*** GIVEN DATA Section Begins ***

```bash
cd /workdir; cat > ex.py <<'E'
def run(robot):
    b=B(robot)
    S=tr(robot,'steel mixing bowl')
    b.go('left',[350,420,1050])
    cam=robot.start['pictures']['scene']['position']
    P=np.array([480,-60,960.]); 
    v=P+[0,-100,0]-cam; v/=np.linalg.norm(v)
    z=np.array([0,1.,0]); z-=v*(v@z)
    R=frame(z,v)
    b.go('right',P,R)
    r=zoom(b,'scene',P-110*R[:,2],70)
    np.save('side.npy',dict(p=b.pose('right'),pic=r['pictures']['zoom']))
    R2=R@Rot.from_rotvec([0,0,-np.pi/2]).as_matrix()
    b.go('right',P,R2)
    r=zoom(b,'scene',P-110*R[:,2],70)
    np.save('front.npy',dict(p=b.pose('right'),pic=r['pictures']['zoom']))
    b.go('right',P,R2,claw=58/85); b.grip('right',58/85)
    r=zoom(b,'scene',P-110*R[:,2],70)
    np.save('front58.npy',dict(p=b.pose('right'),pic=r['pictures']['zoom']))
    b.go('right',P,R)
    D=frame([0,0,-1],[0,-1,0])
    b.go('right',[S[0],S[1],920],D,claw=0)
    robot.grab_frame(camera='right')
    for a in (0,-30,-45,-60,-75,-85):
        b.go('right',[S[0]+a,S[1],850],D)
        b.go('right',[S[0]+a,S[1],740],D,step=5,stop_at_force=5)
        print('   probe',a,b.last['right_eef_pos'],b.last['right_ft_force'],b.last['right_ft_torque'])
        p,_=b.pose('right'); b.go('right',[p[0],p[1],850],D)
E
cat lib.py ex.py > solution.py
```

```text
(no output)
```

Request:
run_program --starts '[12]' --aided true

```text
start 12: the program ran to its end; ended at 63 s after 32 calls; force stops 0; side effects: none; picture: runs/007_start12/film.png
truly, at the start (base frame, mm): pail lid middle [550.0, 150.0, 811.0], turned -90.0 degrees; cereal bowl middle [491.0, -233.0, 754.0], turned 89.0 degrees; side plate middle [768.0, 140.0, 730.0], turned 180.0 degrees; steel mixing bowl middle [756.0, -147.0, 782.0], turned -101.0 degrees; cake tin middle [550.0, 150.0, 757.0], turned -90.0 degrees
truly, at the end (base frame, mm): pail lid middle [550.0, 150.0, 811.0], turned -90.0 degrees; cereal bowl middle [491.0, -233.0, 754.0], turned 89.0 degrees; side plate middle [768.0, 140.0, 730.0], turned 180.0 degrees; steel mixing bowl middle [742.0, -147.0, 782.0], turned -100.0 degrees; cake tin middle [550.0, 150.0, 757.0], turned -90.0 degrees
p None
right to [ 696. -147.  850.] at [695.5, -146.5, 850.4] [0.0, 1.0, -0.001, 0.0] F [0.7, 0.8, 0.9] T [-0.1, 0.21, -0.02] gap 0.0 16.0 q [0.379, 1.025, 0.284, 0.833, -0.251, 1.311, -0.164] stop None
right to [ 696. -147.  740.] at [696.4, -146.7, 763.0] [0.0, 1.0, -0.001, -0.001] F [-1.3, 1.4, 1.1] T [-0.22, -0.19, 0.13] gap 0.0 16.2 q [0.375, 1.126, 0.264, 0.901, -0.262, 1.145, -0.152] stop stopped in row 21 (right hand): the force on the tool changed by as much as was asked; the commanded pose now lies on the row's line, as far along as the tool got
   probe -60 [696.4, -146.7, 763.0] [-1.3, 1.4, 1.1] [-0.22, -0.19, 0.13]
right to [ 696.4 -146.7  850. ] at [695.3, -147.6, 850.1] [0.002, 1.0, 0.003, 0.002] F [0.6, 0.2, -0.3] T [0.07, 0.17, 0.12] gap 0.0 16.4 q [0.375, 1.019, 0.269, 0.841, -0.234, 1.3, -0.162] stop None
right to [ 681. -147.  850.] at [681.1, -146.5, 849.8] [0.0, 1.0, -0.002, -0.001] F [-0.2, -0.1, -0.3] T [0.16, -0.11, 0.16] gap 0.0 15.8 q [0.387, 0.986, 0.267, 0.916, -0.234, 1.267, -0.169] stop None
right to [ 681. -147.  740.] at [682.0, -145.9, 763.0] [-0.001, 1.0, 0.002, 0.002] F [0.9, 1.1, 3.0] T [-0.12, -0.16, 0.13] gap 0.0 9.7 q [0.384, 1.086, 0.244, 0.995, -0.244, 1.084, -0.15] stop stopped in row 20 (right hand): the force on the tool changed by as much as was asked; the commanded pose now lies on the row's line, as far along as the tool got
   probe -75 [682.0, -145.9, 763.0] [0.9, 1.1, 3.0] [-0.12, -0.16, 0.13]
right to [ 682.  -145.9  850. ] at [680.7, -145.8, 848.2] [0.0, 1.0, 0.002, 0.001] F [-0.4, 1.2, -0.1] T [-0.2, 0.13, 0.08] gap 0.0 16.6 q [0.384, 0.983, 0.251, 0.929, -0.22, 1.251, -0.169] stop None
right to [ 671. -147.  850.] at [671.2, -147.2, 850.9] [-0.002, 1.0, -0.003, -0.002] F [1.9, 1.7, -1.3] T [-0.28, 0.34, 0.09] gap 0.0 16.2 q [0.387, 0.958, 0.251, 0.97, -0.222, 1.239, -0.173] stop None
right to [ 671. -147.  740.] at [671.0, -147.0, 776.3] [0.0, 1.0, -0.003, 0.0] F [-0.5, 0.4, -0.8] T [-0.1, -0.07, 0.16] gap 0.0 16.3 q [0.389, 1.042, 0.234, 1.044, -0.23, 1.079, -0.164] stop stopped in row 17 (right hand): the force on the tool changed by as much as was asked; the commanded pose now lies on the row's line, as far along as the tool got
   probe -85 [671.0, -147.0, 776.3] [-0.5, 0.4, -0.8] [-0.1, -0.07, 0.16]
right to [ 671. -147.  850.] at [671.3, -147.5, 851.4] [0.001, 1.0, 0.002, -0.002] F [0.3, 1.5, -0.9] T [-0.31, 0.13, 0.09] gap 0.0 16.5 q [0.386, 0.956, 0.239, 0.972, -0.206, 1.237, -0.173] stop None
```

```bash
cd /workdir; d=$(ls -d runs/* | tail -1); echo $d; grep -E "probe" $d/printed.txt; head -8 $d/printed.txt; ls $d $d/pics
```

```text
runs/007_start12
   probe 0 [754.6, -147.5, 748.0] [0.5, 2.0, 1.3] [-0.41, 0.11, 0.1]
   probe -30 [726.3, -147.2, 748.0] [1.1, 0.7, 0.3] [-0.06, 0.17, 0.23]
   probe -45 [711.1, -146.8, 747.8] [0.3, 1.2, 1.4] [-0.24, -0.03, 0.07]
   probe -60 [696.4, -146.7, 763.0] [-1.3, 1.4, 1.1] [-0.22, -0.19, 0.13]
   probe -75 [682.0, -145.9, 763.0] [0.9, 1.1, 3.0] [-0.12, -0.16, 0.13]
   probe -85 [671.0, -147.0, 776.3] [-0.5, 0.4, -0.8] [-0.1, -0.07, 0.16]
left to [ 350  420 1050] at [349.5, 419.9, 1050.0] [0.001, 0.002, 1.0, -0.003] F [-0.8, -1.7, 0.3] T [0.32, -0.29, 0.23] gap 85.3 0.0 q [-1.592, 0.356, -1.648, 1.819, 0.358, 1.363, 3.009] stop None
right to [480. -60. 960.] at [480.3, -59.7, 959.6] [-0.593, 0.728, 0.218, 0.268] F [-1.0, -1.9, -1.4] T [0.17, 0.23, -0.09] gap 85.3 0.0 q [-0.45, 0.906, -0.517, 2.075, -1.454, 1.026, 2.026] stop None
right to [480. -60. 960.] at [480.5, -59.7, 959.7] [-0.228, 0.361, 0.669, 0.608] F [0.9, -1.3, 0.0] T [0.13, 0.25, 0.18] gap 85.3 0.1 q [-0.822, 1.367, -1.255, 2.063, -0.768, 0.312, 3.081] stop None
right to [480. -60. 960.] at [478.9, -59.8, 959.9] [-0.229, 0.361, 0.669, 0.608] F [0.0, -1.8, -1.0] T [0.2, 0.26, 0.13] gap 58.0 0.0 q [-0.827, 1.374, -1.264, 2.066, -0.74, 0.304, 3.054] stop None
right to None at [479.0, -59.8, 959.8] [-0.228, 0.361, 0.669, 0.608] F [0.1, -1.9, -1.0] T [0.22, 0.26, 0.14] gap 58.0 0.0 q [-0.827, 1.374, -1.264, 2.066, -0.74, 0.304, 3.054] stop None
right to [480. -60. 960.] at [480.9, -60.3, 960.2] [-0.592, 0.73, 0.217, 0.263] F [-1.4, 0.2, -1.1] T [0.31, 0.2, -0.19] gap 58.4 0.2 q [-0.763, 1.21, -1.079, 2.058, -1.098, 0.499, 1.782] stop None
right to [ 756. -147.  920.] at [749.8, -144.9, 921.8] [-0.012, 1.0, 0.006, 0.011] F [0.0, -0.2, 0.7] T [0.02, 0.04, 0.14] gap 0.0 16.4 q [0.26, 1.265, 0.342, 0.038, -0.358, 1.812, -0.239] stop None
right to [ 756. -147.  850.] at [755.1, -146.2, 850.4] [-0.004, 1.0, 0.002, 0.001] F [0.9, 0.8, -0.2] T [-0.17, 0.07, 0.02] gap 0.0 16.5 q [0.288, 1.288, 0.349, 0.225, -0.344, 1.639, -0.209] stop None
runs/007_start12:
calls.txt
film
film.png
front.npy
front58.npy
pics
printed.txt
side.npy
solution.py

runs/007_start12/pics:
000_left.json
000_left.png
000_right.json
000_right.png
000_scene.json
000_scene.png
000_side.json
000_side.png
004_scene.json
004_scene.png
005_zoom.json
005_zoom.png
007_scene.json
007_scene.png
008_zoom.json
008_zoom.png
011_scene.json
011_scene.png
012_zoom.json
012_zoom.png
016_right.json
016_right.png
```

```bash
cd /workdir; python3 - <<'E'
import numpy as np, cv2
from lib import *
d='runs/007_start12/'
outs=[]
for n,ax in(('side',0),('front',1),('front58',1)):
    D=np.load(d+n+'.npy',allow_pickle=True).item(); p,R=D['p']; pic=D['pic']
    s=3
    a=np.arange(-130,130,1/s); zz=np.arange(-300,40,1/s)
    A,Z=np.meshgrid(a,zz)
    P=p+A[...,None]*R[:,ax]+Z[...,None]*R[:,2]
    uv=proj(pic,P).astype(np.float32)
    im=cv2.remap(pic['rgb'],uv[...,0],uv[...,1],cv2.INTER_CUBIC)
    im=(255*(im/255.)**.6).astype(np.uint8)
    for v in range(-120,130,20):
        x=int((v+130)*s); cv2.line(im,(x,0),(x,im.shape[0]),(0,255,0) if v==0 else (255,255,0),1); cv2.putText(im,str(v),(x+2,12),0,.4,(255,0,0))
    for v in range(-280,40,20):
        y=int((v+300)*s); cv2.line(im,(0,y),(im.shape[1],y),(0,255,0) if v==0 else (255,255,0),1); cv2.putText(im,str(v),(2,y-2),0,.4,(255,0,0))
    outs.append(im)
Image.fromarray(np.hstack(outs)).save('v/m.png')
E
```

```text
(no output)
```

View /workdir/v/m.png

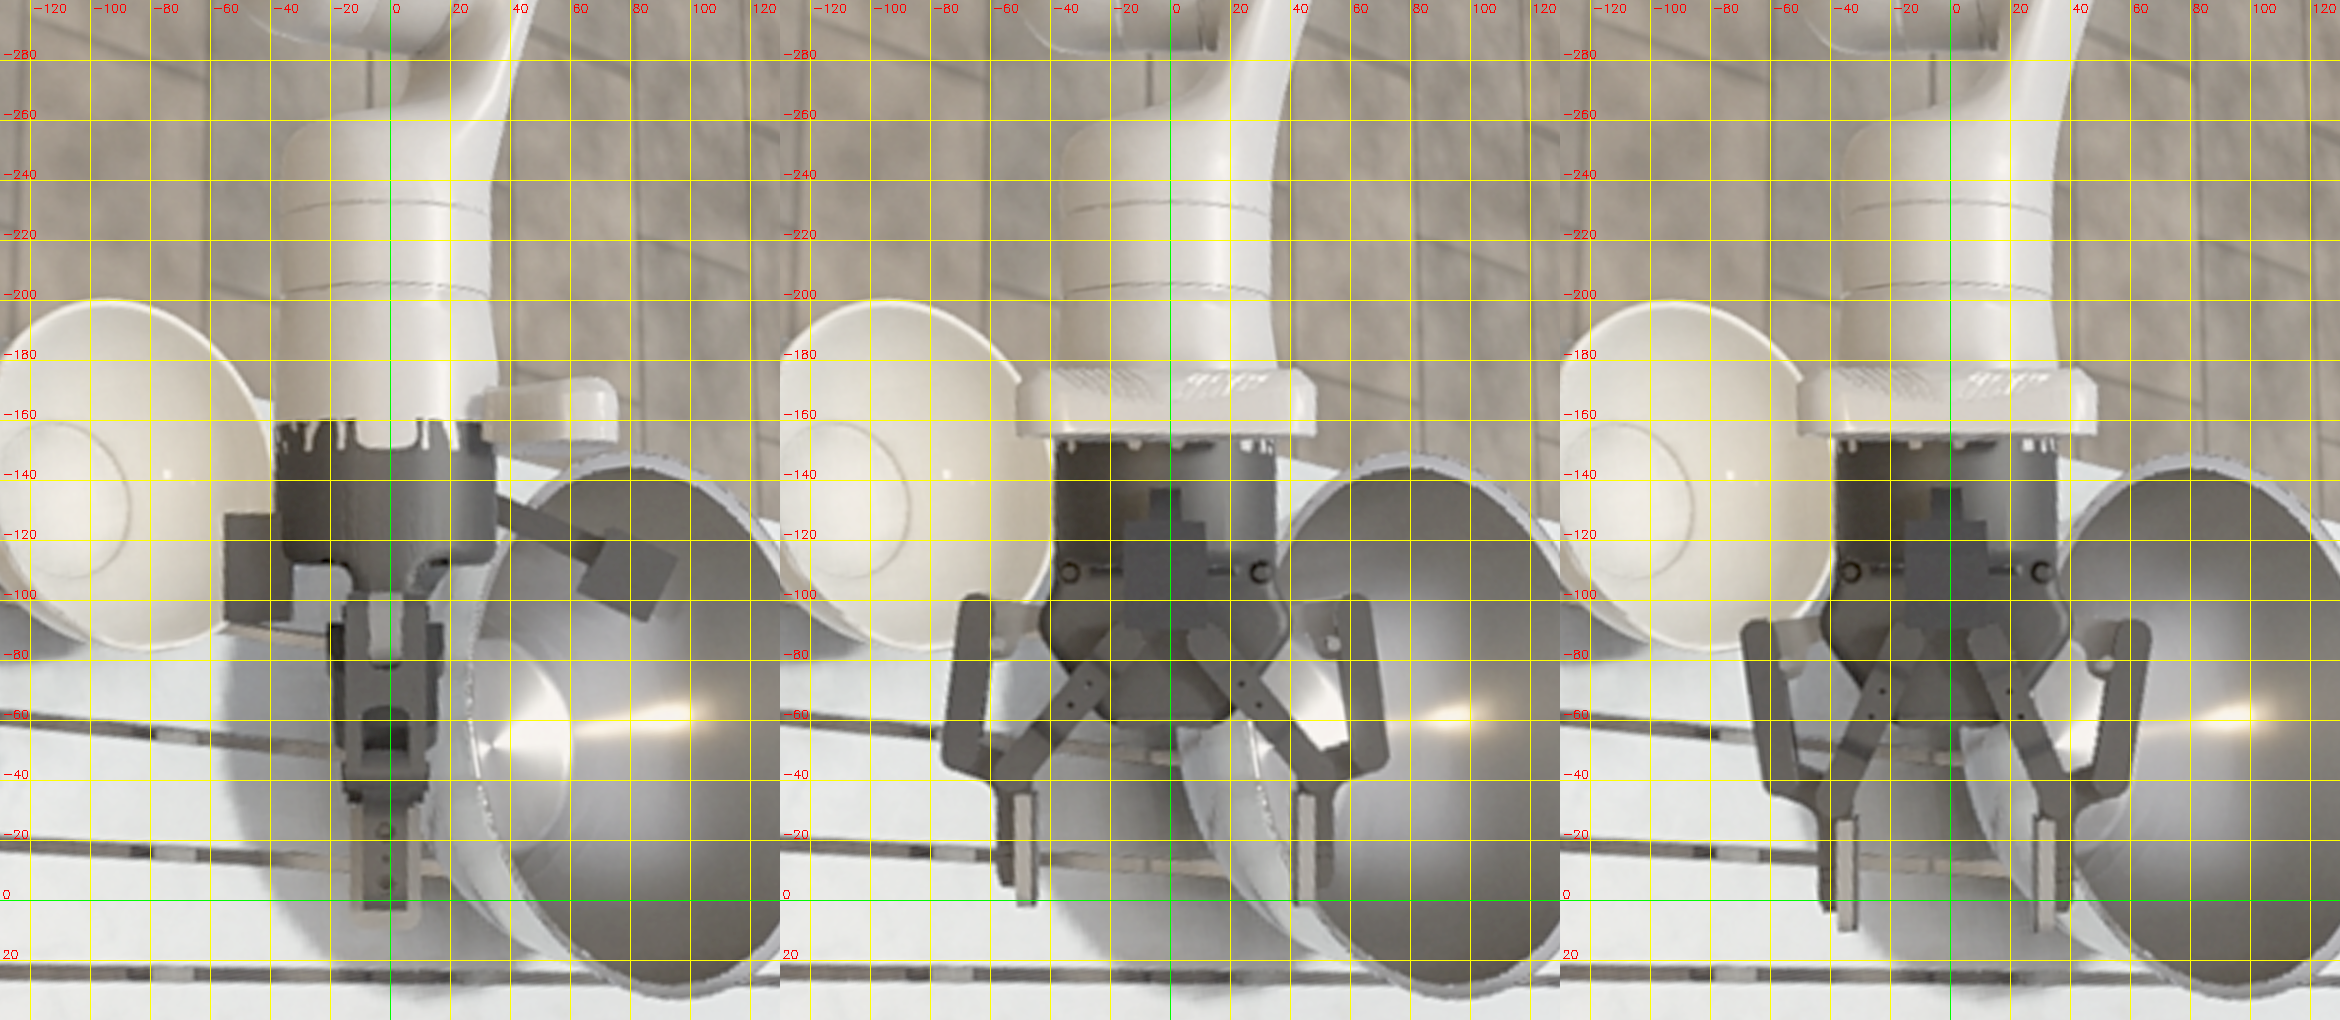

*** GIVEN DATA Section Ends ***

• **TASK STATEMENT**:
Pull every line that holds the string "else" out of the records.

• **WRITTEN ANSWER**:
        x=int((v+130)*s); cv2.line(im,(x,0),(x,im.shape[0]),(0,255,0) if v==0 else (255,255,0),1); cv2.putText(im,str(v),(x+2,12),0,.4,(255,0,0))
        y=int((v+300)*s); cv2.line(im,(0,y),(im.shape[1],y),(0,255,0) if v==0 else (255,255,0),1); cv2.putText(im,str(v),(2,y-2),0,.4,(255,0,0))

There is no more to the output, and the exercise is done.